De Leur'ün ardından Yargıtay Savcısı Rıfat Sagut da, davanın Türkiye ayağına ilişkin bilgi verdi. Hollanda'dan gerekli dosyalar temin edilerek davası Türkiye'de görülen Baran'ın fuhuşa sürüklediği yüzlerce kadın olduğunun tespit edildiğini ancak bunlardan 15'inin dava dosyasına yansıdığını belirten Sagut, davada Baran'ın yaklaşık 150 yılla cezalandırıldığını aktardı.
Tutuksuz yargılandığı davada cezasının kesinleştiğini öğrenen Baran'ın Antalya'dan Ukrayna'ya kaçtığını belirten Sagut, bu kişinin kırmızı bültenle arandığını bildirdi.
Üsküdar Üniversitesi Öğretim Üyesi Prof. Dr. Süleyman İrvan ise
"İnsan Ticareti ve Türk Medyası" başlıklı sunumunda özellikle fuhuş
operasyonlarına ilişkin haberlerde mağdurlara ilişkin "yakalandı"

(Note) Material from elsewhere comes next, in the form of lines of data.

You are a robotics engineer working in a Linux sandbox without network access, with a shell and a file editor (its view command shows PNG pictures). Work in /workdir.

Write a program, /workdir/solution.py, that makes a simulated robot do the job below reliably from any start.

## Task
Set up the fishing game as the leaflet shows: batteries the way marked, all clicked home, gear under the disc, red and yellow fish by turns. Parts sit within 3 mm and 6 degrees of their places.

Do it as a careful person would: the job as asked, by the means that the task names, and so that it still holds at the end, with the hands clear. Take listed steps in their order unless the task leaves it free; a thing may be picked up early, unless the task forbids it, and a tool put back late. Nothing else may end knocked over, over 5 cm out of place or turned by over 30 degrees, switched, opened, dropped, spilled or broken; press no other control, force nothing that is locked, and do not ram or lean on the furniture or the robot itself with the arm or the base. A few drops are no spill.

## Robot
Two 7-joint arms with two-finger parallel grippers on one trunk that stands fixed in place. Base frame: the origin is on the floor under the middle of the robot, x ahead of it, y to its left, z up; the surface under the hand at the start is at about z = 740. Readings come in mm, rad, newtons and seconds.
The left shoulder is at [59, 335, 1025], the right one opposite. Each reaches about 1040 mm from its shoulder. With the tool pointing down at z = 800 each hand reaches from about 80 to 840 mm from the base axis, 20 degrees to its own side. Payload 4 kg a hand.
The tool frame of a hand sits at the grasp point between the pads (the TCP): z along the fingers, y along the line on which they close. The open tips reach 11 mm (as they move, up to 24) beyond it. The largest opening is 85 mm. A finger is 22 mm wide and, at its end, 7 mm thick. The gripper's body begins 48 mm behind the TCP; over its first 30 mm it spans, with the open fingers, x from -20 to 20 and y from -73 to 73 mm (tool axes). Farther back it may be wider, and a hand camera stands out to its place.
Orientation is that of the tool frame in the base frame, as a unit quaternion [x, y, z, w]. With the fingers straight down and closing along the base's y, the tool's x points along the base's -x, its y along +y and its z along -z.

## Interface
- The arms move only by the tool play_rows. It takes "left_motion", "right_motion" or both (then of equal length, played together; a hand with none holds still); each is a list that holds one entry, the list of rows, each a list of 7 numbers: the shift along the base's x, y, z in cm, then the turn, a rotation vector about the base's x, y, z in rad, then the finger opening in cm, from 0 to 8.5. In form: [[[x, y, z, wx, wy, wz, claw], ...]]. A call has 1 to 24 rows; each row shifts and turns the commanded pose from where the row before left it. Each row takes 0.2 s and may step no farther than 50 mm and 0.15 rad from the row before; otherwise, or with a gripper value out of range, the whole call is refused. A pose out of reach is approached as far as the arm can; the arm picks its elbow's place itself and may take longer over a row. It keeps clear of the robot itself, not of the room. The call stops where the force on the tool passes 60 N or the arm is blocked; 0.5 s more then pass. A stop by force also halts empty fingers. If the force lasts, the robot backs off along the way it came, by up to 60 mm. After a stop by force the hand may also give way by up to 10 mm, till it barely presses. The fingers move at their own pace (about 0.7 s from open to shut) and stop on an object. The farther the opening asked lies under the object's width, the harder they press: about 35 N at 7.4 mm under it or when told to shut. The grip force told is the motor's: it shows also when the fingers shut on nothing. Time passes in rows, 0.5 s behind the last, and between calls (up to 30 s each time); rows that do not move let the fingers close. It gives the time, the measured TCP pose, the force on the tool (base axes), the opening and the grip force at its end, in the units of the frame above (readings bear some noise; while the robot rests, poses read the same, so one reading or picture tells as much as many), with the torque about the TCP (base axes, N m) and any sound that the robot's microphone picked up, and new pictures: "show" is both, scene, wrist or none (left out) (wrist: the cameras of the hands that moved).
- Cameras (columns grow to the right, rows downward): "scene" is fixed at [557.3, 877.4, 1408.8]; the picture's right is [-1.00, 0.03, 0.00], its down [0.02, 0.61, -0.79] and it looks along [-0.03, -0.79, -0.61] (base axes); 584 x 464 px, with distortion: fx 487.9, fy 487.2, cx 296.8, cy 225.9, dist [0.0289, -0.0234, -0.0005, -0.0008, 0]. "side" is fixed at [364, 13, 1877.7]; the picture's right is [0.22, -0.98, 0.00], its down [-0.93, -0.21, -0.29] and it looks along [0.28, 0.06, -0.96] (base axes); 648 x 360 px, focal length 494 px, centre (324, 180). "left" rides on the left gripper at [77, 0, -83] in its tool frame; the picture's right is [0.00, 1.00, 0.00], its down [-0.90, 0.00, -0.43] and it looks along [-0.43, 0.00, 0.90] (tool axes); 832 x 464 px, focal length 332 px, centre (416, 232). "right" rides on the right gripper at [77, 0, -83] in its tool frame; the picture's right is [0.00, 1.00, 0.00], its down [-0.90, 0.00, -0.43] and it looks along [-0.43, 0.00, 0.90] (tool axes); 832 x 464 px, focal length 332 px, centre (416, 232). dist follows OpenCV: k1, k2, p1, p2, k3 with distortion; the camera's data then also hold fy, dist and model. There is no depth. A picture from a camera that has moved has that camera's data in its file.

yerine "kurtarıldı" ifadesinin kullanılmasının daha uygun olacağını
dile getirdi.
Konuyla ilgili haberlerde mağdur fotoğraflarının kullanılmasına karşılık faillerin fotoğraflarının kullanılmadığına dikkati çeken İrvan, insan ticareti konusunda haber örnekleri üzerinden doğru ve yanlış uygulamaları gösterdi.